Area C and Future of Palestinian Economy – World Bank study



A WORLD BANK STUDY

Area C and the Future of the Palestinian Economy

Executive Summary

Restrictions on economic activity in Area C of the West Bank have been particularly detrimental to the Palestinian economy. Area C constitutes about 61 percent of the West Bank territory. It is defined by the 1995 Israeli-Palestinian Interim Agreement on the West Bank and the Gaza Strip as “areas of the West Bank outside Areas A and B, which, except for the issues that will be negotiated in the permanent status negotiations, will be gradually transferred to Palestinian jurisdiction in accordance with this Agreement.”1 According to the Interim Agreement, the gradual transfer should have been completed by 1997.2 However, it has not been implemented as envisaged in the Interim Agreement3 and in the meantime, access to this area for most kinds of economic activity has been severely limited. Yet, the potential contribution of Area C to the Palestinian economy is large. Area C is richly endowed with natural resources and it is contiguous, whereas Areas A and B are smaller territorial islands. The manner in which Area C is currently administered virtually precludes Palestinian businesses from investing there.

Mobilizing the Area C potential would help a faltering Palestinian economy. The Palestinian economy has experienced strong growth in recent years, fuelled by large inflows of donor budget support, some easing of the Israeli movement restrictions that intensified during the second intifada, and a Palestinian Authority (PA) reform program. By 2012, however, foreign budget support had declined by more than half, and gross domestic product (GDP) growth has fallen from 9 percent in 2008–11 to 5.9 percent by 2012 and to 1.9 percent in the first half of 2013 (with negative growth of -0.1 percent in the West Bank).

This slowdown has exposed the distorted nature of the economy and its artificial reliance on donor-financed consumption. For a small open economy, prosperity requires a strong tradable sector with the ability to compete in the global marketplace. The faltering nature of the peace process and the persistence of administrative restrictions as well as others on trade, movement, and access have had a dampening effect on private investment and private sector activity. Private investment has averaged a mere 15 percent of GDP over the past seven years, compared with rates of over 25 percent in vigorous middle-income countries.

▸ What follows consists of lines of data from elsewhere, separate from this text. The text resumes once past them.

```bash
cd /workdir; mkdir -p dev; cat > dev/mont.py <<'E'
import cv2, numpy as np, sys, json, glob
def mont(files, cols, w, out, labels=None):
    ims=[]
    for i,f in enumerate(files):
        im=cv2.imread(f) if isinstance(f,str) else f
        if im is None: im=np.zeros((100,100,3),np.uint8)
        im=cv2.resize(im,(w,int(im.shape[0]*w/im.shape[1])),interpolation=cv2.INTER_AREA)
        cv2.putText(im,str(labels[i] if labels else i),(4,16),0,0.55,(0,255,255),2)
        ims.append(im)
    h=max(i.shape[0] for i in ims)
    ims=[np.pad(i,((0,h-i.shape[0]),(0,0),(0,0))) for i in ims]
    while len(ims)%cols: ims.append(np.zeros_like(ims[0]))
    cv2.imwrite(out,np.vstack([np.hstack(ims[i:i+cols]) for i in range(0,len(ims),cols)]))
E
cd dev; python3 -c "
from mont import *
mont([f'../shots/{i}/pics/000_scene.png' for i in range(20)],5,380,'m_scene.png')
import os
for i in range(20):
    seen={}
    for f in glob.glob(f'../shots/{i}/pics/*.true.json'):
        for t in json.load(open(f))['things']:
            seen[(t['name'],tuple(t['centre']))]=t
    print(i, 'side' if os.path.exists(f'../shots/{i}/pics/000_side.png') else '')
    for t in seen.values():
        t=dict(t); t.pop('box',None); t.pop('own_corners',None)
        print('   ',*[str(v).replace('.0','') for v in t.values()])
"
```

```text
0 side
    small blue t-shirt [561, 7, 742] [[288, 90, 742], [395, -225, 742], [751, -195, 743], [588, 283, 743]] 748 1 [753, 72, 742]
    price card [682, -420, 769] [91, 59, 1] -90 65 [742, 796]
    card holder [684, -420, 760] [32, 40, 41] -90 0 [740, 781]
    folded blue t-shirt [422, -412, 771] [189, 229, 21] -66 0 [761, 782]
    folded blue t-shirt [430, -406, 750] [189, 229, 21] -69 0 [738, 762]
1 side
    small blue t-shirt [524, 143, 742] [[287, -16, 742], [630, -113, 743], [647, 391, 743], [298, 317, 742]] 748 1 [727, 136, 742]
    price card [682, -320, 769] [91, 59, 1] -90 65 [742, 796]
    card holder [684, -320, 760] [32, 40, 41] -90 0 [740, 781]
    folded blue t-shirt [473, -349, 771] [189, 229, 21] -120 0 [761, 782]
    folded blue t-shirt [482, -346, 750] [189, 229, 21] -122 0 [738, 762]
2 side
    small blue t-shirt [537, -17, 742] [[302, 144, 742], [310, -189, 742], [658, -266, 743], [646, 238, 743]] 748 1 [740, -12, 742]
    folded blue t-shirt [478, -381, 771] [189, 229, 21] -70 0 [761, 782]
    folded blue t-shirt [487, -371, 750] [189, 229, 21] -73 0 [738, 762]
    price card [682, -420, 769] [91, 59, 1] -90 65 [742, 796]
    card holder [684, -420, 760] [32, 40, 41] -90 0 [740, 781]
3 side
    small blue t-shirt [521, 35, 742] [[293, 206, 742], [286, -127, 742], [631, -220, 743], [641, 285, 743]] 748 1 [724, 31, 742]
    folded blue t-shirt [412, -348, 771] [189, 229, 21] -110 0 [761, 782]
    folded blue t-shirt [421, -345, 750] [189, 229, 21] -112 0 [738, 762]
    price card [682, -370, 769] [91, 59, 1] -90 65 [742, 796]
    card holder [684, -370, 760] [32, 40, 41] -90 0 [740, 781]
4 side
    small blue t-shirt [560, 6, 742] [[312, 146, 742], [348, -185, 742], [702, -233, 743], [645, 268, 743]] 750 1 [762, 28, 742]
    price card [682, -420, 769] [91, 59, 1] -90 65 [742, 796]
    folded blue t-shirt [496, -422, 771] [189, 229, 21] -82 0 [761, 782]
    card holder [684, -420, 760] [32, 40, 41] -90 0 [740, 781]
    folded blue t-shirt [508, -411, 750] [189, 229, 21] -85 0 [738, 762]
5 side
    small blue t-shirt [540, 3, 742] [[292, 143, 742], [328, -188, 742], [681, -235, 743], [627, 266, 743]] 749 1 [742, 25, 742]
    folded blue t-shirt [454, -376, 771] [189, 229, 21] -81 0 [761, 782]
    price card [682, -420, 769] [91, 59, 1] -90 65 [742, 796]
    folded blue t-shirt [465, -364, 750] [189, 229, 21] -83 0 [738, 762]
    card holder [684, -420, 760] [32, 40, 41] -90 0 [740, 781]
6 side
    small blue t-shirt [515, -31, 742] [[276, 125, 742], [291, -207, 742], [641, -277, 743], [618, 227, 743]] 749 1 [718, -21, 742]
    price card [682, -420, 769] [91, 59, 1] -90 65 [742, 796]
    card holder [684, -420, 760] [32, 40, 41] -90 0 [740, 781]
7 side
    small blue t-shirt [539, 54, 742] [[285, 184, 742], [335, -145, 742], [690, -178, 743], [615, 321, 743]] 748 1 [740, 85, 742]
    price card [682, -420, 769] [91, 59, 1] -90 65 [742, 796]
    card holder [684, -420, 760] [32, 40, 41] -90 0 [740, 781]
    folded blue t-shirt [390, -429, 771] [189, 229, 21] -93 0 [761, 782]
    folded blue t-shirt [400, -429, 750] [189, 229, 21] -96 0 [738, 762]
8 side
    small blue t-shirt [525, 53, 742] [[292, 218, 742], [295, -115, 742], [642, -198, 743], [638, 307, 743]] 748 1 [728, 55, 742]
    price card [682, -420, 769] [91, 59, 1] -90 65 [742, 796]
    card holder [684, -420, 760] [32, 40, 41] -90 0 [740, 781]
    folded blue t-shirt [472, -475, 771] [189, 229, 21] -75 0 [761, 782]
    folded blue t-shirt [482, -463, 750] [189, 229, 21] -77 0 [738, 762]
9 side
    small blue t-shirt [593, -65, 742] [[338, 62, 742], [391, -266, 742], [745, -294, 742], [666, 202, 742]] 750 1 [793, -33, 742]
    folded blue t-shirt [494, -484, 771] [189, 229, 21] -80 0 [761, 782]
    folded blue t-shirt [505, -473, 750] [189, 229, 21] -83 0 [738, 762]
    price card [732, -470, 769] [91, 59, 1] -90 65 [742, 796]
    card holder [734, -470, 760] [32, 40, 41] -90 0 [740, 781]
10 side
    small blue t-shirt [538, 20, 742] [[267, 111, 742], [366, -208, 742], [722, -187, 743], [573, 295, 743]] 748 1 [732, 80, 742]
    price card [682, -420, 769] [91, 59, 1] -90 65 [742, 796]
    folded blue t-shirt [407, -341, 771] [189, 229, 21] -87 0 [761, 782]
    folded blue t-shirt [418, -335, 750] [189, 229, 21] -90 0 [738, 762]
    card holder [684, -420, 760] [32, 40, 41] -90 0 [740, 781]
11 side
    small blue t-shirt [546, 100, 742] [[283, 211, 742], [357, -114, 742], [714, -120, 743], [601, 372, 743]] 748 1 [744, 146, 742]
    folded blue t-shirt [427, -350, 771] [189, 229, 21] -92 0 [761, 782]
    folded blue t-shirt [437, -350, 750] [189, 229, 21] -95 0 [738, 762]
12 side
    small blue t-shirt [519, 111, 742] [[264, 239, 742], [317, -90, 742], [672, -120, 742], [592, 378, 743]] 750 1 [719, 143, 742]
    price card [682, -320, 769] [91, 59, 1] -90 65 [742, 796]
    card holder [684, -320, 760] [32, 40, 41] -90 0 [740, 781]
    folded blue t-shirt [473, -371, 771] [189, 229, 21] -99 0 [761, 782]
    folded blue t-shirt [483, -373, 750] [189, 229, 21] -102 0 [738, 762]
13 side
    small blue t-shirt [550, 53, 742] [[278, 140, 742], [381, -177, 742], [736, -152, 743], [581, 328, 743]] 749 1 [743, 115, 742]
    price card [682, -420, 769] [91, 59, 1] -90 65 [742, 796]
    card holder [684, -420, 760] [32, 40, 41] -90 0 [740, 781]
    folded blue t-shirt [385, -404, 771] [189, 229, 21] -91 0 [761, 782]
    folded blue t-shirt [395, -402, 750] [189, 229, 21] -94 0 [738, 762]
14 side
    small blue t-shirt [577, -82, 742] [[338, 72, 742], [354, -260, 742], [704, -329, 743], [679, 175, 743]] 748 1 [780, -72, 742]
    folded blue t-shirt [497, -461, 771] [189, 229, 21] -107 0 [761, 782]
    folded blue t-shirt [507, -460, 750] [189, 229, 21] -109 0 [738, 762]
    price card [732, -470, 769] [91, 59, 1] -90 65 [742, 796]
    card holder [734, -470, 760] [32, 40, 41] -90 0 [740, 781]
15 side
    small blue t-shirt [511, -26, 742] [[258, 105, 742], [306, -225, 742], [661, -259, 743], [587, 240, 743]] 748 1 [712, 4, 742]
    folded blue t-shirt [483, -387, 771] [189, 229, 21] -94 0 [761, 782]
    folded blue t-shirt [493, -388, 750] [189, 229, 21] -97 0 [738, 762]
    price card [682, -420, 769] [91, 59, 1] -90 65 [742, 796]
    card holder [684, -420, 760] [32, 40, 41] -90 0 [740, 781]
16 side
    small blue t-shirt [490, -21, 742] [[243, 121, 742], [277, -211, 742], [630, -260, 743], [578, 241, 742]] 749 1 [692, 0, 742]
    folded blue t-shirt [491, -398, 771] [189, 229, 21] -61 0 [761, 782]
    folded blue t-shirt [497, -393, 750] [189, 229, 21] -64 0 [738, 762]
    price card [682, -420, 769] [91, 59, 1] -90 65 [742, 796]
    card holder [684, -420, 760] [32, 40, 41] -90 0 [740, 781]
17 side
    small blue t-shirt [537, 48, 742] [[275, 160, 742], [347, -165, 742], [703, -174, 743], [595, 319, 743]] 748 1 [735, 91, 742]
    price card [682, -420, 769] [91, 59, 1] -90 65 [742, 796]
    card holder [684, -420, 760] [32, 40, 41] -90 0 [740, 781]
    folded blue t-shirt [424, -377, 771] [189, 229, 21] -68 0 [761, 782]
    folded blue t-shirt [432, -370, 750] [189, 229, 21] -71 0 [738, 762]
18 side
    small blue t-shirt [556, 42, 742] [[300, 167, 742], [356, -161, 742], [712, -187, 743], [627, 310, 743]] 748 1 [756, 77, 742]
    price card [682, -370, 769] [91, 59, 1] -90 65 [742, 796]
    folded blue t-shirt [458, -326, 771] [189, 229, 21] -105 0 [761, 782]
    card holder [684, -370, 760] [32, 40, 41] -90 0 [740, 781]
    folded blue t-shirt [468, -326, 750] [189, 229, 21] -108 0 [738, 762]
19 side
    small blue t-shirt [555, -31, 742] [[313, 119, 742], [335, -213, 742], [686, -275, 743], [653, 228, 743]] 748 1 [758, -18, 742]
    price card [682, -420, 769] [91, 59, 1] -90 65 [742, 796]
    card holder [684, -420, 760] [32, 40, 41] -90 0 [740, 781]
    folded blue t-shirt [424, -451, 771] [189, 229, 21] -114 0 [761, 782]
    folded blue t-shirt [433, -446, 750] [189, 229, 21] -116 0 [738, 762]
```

The manufacturing sector, usually a key driver of export-led growth, has stagnated since 1994, its share in GDP falling from 19 percent to 10 percent by 2011. Nor has manufacturing been replaced by high value-added service exports like Information Technology (IT) or tourism, as might have been expected. Much of the meager investment has been channeled into internal trade and real estate development, neither of which generates significant employment. Consequently, unemployment rates have remained very high in the Palestinian territories and are currently about 22 percent—with almost a quarter of the workforce employed by the Palestinian Authority, an unhealthy proportion that reflects the lack of dynamism in the private sector. While the unsettled political environment and internal Palestinian political divisions have contributed to investor aversion to the Palestinian territories, Israeli restrictions on trade, movement, and access have been seen as the dominant deterrent.

Area C is key to future Palestinian economic development. The decisive negative economic impact of Israeli restrictions has been analyzed in many reports produced by the World Bank and other development agencies over the past decade, and Israel’s rationale for them—that they are necessary to protect Israeli citizens—is also well known. Within this setting, Area C is particularly important because it is either off limits for Palestinian economic activity, or only accessible with considerable difficulty and often at prohibitive cost. Since Area C is where the majority of the West Bank’s natural resources lie, the impact of these restrictions on the Palestinian economy has been considerable. Thus, the key to Palestinian prosperity continues to lie in the removal of these restrictions with due regard for Israel’s security. As this report shows, rolling back the restrictions would bring substantial benefits to the Palestinian economy and could usher in a new period of increasing Palestinian GDP and substantially improved prospects for sustained growth.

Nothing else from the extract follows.